Два раза, воспользовавшись невниманием сестрицы Джеорджетты, я пытался удрать отсюда. Два раза меня ловили в тот самый момент, когда я уже выходил из больницы. Двое волокли меня за руки, двое – за ноги (носилки были заняты), и снова притащили сюда, и даже хотели привязать к койке.
Сегодня утром, после осмотра доктора Мовиляну (не знаю почему, но мне показалось, что он осматривал меня только по долгу службы), я еще решительнее отправился в дальний путь. Мне понадобился час с лишним, чтобы добраться до двора. Все смотрели на меня (представляешь, какими глазами!), но никто не сказал мне ни слова. Я повернул голову, чтобы проститься с гнусным зданием больницы, и мне чуть не стало худо: у всех окон толпились больные, врачи и сестры и молча, с завистью смотрели на меня. Кто-то помахал рукой на прощание. Мне оставалось пройти до ворот еще шагов десять. Из будки вышел привратник с фуражкой на голове и собрался было уважительно отдать мне честь, а я попросил у него стакан воды.

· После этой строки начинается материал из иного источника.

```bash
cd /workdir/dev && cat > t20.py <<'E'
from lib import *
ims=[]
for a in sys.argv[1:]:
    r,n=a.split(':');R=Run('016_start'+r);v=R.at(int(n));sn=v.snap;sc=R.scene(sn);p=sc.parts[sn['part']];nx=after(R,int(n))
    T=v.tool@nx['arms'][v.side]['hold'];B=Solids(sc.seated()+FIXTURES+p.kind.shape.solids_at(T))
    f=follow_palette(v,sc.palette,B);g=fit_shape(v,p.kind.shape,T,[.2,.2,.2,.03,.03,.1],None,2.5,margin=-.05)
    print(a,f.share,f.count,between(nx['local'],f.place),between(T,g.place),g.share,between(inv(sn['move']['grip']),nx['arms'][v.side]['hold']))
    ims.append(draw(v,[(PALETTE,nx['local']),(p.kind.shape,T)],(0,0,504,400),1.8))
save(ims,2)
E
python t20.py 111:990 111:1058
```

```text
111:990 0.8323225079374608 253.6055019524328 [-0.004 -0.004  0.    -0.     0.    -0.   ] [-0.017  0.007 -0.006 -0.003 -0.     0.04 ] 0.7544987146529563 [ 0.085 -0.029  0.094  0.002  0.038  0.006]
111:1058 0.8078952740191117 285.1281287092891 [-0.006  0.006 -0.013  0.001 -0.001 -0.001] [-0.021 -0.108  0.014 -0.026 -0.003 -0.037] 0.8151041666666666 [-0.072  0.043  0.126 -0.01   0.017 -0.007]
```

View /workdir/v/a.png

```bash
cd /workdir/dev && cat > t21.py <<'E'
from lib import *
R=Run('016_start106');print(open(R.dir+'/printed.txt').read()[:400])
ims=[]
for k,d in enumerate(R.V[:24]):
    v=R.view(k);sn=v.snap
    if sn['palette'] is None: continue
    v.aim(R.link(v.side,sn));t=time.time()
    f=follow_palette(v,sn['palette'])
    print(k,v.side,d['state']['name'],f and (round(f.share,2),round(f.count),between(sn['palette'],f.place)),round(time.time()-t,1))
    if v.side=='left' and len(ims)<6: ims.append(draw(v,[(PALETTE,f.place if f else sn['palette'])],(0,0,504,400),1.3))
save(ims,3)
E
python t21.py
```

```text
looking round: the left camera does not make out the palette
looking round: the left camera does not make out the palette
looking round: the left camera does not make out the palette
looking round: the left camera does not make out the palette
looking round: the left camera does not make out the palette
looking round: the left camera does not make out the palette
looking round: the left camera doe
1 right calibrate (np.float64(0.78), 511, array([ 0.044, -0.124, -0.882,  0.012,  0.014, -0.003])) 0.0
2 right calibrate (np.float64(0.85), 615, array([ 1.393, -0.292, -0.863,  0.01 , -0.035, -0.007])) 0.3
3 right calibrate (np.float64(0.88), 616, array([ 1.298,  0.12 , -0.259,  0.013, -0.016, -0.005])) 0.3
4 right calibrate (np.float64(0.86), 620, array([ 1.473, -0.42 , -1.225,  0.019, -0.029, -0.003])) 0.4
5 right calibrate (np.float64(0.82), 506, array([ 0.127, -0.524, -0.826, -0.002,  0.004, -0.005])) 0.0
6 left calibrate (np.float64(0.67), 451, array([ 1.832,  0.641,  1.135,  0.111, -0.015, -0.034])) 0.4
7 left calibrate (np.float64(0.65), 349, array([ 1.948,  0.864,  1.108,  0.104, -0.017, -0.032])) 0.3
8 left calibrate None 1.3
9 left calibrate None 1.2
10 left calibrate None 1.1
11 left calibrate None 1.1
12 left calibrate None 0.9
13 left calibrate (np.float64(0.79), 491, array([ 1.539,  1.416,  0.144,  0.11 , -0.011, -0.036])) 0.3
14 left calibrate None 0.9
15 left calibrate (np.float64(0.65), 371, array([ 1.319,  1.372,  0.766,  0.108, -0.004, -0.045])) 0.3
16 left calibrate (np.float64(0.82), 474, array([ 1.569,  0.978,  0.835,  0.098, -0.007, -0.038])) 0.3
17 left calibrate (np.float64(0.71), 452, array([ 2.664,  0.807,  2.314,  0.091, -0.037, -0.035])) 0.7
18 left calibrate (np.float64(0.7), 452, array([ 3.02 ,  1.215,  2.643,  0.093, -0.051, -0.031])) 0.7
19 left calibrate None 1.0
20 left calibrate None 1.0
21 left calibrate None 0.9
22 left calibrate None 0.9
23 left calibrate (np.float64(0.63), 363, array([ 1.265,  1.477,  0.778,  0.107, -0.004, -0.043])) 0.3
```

Назад в палату меня отнесли на носилках. Сестра Джеорджетта сказала мне, что теперь, после столь долгого путешествия, я уже вне всякой опасности. Все запреты сняты: я могу разговаривать, петь, плясать. Доктор Мовиляну спросил, не хочу ли я побриться, чтобы стать красивым парнем. Нет, доктор, ни в коем случае. Разве я не говорил вам, что мне уже давно хочется отпустить бороду, как у патриарха?! Когда я был ребенком, я то и дело отхватывал ножницами клок волос из дедушкиной бороды. Разумеется, когда дедушка спал».
7
За день до отъезда в Бухарест, где у меня были срочные дела, я навестил доктора Мовиляну дома и попросил его откровенно сказать, каково состояние Тудора и какие у него шансы на жизнь. Мне даже в голову не пришло, что за последние несколько дней с подобными вопросами надоедали доктору все друзья Тудора. Несколько минут он с мрачным видом, не глядя на меня, лишь пожимал плечами, – дескать, откуда ему знать? И вообще, кто это может знать? Он упорно смотрел только на двери, и я бы не удивился, если бы он меня выставил вон. Почувствовав, насколько мое присутствие для него обременительно, я попрощался и собрался уходить.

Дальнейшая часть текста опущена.